FOMC Announcement Stats

fomc-day-chart-december-17-2013

This is one of the most hotly anticipated FOMC Meeting Announcements in recent memory. Expectations are split between whether the Fed will begin tapering right away or holding off until next year. Divisive events make for market volatility, so I thought it would be a good time to revisit some precedents for FOMC day trading.

Below are the $SPY intraday patterns which are most common over the last two years. Without getting too philosophical the most common patterns for the broad market are bearish. I’ve highlighted after the 2PM release time for emphasis.

fomc-day-december-17-2013

Pattern 1: Following a down trending session, new post-announcement lows continue to sell off into or near the close of the session.  NOTE: This is very close to how the last FOMC day played out (October 30, 2013).

Pattern 2: Up trending market early in the session makes a intraday high on the announcement and sells off the the rest of the session.

Pattern 3: Similar to Pattern 2 except with more two-way volatility.

Pattern 4: Similar to Pattern 2 except peaking slightly after the announcement.
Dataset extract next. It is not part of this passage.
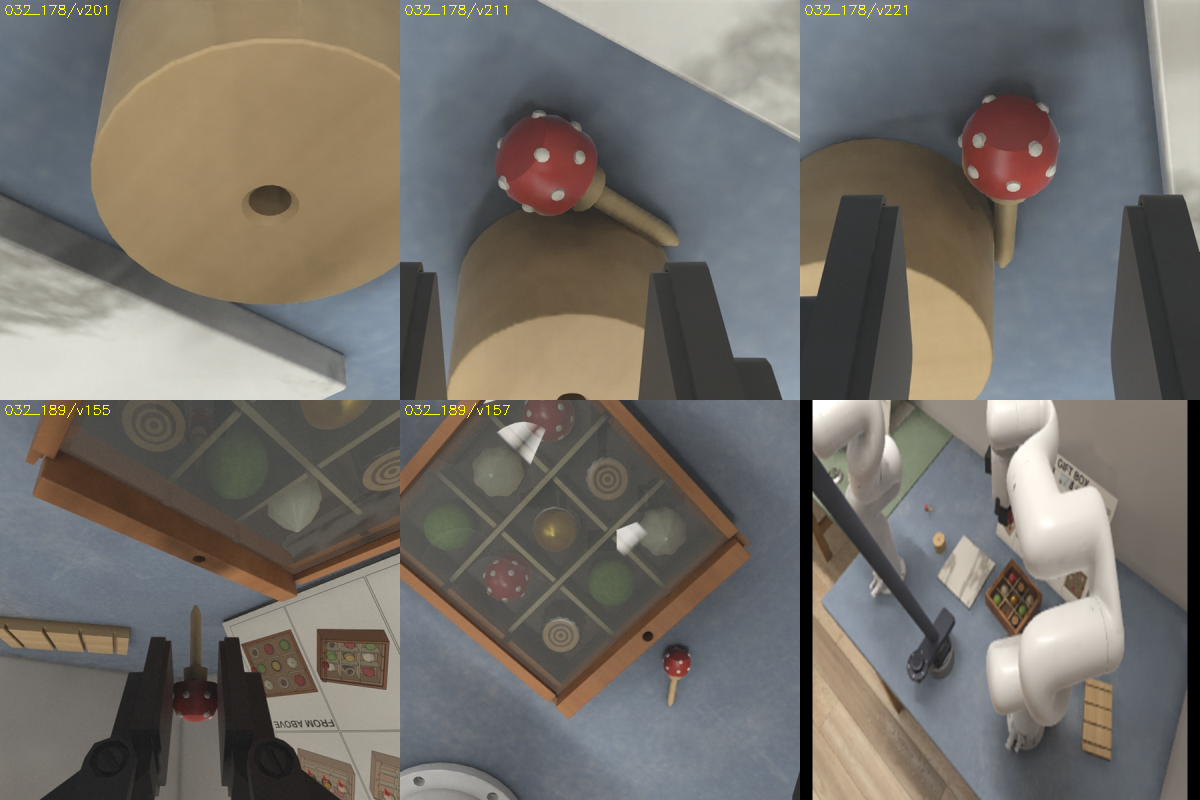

We look for confluence in patterns and overall market direction. Have a look at the above chart and observe the market in real-time for the best insight.

Below are the statistics (post-announcement period) from the perspective of the long side.

fomc-day-stats-december-17-2013

The outlier would definitely be if something new was announced that took the market by surprise. Although, from the data we have it seems that whatever the Fed announces, the initial reaction is disappointment. Longer-term, the market is happy to get free money.